United States District Court, W.D. Pennsylvania
Oct 18, 2010
Civil Action No. 10-767 (W.D. Pa. Oct. 18, 2010)

Opinion

Civil Action No. 10-767.

October 18, 2010


MEMORANDUM


This is an action in civil rights. Plaintiff, Brittany Toplisek, alleges that defendants retaliated against her for filing complaints against them. Plaintiff further contends that this retaliation violated her First Amendment rights pursuant to Section 1983 of the Civil Rights Act ("Section 1983"). See 42 U.S.C. § 1983. Plaintiff seeks monetary relief, including punitive damages, attorney's fees and costs, pre and post judgment interest, delay damages, and damages for emotional distress. She also seeks reformation of her school records and letters of good reference.

Defendants are Canon McMillan School District ("Canon-McMillan"); Dr. Nick Bayat, Superintendent of Canon-McMillan; Linda Nichols, former principal of Canon McMillan High School; Michele Moeller, softball coach of Canon McMillan High School Varsity Team; Steven Moskal, head softball coach of Canon McMillan High School Varsity Team; and David Helsinki, current principal of Canon McMillan High School. Plaintiff asserts claims against the individual defendants in their individual and official capacities.

In a related cause of action brought by plaintiff alleging violations of Section 1983 and other federal violations for failing to adequately investigate, supervise, and train employees, and for failing to effectuate and follow policies and procedures, this court granted defendants' motion for summary judgment. See Maier v. Canon McMillan School District, No. 08-154, 2009 WL 2591098, at * 1 (W.D. Pa. Aug, 20, 2009). This case is now pending appeal in the Court of Appeals for the Third Circuit.

Before the court are defendants' motions to dismiss pursuant to Fed.R.Civ.P. 12(b)(6). [doc. nos. 9, 11]. For the reasons that follow, defendants' motions will be granted in part and denied in part.

I. BACKGROUND

We accept the following relevant material facts set forth in the complaint as true solely for the purpose of rendering an opinion on the motions to dismiss.

At all relevant times, plaintiff, Brittany Toplisek, was a student attending Canon McMillan High School and a member of the school's softball team. On February 13, 2006, plaintiff's parents met with Ms. Nichols, the principal of Canon McMillan High School at the time, and Ms. Moeller, the softball coach of the varsity team. They discussed the parents' concerns about an inappropriate relationship between plaintiff and Justin Bedillion, the volunteer softball coach.

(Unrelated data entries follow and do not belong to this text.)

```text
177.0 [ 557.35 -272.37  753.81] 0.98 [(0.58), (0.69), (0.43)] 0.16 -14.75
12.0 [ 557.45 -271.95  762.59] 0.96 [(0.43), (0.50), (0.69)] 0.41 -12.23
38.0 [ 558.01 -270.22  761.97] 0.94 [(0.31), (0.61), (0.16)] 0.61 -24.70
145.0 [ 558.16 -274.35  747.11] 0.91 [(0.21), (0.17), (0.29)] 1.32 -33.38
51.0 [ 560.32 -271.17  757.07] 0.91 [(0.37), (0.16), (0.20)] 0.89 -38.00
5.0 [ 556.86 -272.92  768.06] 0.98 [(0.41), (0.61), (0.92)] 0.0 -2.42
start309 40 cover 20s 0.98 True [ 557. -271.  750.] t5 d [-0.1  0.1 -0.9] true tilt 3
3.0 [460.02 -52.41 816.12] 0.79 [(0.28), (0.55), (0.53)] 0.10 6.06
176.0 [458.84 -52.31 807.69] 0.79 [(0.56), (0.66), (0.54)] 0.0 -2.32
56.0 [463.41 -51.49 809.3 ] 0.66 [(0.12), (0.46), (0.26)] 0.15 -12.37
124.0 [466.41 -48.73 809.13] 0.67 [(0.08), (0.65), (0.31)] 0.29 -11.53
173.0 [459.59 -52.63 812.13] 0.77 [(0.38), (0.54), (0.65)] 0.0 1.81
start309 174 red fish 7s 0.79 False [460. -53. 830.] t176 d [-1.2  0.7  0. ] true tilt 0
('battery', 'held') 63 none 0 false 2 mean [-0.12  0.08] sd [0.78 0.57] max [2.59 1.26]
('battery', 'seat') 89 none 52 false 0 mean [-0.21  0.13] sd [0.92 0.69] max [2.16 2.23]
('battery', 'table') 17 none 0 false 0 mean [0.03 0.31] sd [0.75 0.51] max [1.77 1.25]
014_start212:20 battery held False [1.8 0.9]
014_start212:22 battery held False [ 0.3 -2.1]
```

Starting in 2005 and continuing into 2006, plaintiff was subjected to a series of sexual advances by a volunteer softball coach, Justin Bedillion, occurring both in the school building where plaintiff attended classes and during or following school functions outside of the school building. A series of acts of sexual intercourse between plaintiff and Bedillion took place until approximately August 2006. Bedillion was arrested and charged with committing sexual offenses against plaintiff and another student at Canon McMillan High School on or about December 2006. Bedillion was subsequently convicted of sexual offenses against plaintiff in the Court of Common Pleas of Washington County. See Maier v. Canon McMillan School District, No. 08-154, 2009 WL 2591098 (W.D. Pa. Aug. 20, 2009).

On or about February 4, 2008, plaintiff filed a lawsuit in federal court against Canon-McMillan and several of its agents and employees, including defendants Dr. Nick Bayat, Linda Nichols, and Michele Moller. Plaintiff alleges that, after she filed the complaint, defendants, its agents and/or employees, and other students, made inappropriate comments directly to her. Plaintiff reported the comments to all defendants; however, defendants did not discipline those offending individuals, contrary to school policy. Plaintiff also complained to all defendants that she was treated differently than other members of her school softball team.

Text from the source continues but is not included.